Дверь в кабинет открывается, и в проеме появляется наша блаженная администратор Таня:
— Яна Михайловна, к вам пациент по записи…
Перебивая Таню, раздается сочный баритон:
— Солнышко, ты меня ждала?
Это один из любимейших клиентов и близкий друг — Демид Артемьев. С зубами у него все хорошо, ко мне он таскается на чистку раз в год, ибо жуткий курильщик.
— Что это у тебя за кот Базилио? — сварливо уточняет Герман в трубке.
Нихрена не слепой Демид шарит по мне довольным взглядом завзятого бабника.
— Ты так заводишь меня в этой форме…
Таня, стыдливо пискнув, исчезает за дверью. Ничего, Артемьев по девчонке тоже пройдется. Редкая дева не падает к нему в объятья.
— Что там у тебя происходит? — ерепенится Бергман.
— Ну мы с вами договорились, да? — быстренько подтверждаю я в трубку. — Оставите у администратора. Заранее спасибо за доставку! Я высоко ценю ваш сервис!
И не дав Гере ничего сказать, я сбрасываю звонок.
— Бессовестный! Зачем смутил нашу Таню? Она и так не от мира сего!
Демид, усевшийся в кресло, мурлыкает:
— Не могу устоять, у нее так мордочка покраснела, а ведь я даже не успел ей комплимент отвесить.
Чуть не заржала. Демидовские комплименты — это отдельный вид искусства. Один раз выслушаешь, и как будто тебя поимели.
— Ладно, открывай рот, Дон Жуан, — натягиваю я маску.
Спустя тридцать минут, вставив Артемьеву капу с фторолаком, в основном, чтоб его заткнуть, ибо у меня от хохота уже руки трясутся, я выползаю из кабинета, отдать запись на ресепшн, чтобы все внесли в систему, и вижу, что Таня шарится по полу.
— Чего ты?
— Ой, Яна Михайловна! У макета зуб открутился…
Бедный Йорик. Так мы звали черепушку — наглядный материал. У него зубы навинчивающиеся, и каждый раз, когда приводят ребенка, мы потом эти зубы по всей приемной собираем.
Крякнув от неприятных ощущений в ушибленной заднице, я принимаю неблагородную позу страуса и пытаюсь разглядеть беглеца.
Ни хрена не вижу. Зато чувствую холодок сквозняка из открывшейся входной двери.
— А тут ничего так, миленько! Красиво даже!
Ну разумеется! Когда ж еще прийти Бергману, как не когда я стою раком!

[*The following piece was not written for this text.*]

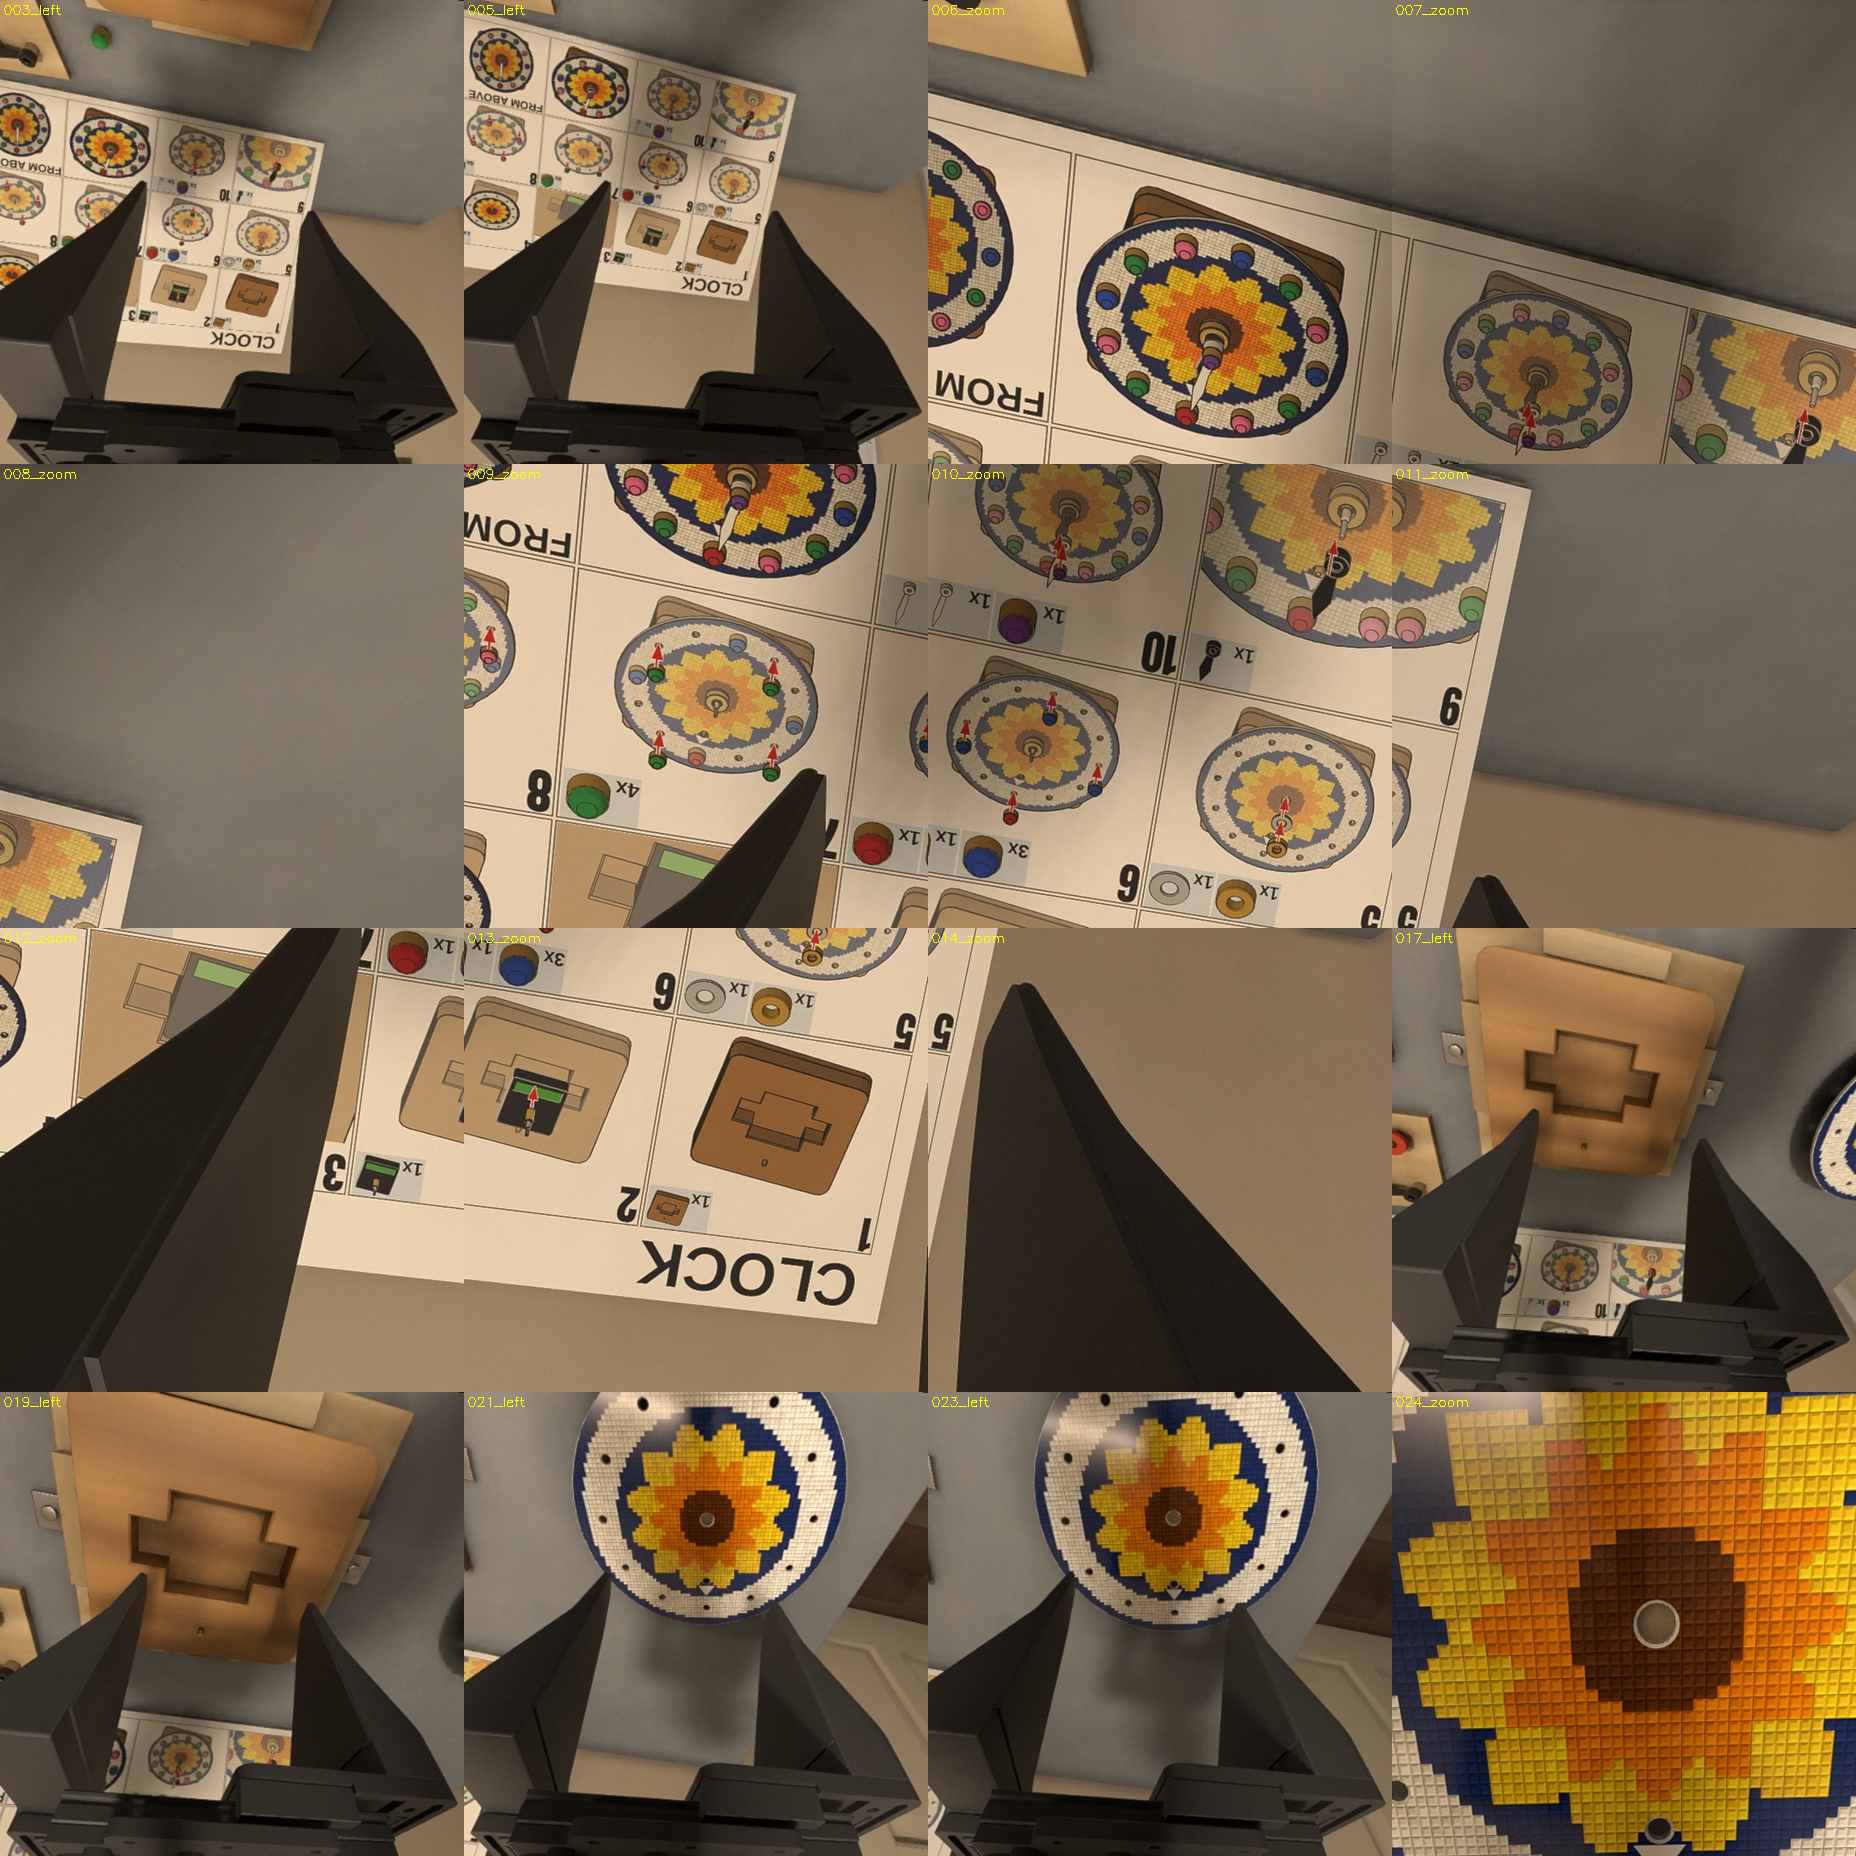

В целом, в мешковатой бледно-зеленой робе, шапочке и маске на всю мордень я должна выглядеть ничуть не хуже своего вчерашнего маскарада. Может, он меня даже не узнает.
Выпрямляюсь и опять ловлю взгляд на своей заднице. В этот раз не удивленный, а вполне заинтересованный.
— Мне нужно оставить для Левиной, — он кладет перчатки на стойку, все еще пялясь туда, где недавно натягивалась ткань. Кобель.
Я уже хочу вернуться в кабинет, как меня сдает дурная Таня.
— Так вот же, Яна Михайловна, — она выныривает из-под стола и тычет в меня пальцем.
И в кого она у нас такая тупенькая?
Лицо Германа меняется. Он прищуривается на меня, словно подозревает, будто в позе "зю" я стояла с момента его звонка и в ожидании его появления. Так сказать, чтобы красануться по полной.
Но он не успевает ничего сказать, потому что Артемьеву надоедает сидеть с капой, и он стучит по подлокотнику и издает дикое мычание.
Метнувшись к нему, я вытаскиваю штуковину, а он строит мне рожу и стискивает в объятьях.
— Это что такое? — заглядывает наглая Бергманская рожа в кабинет, куда его не приглашали.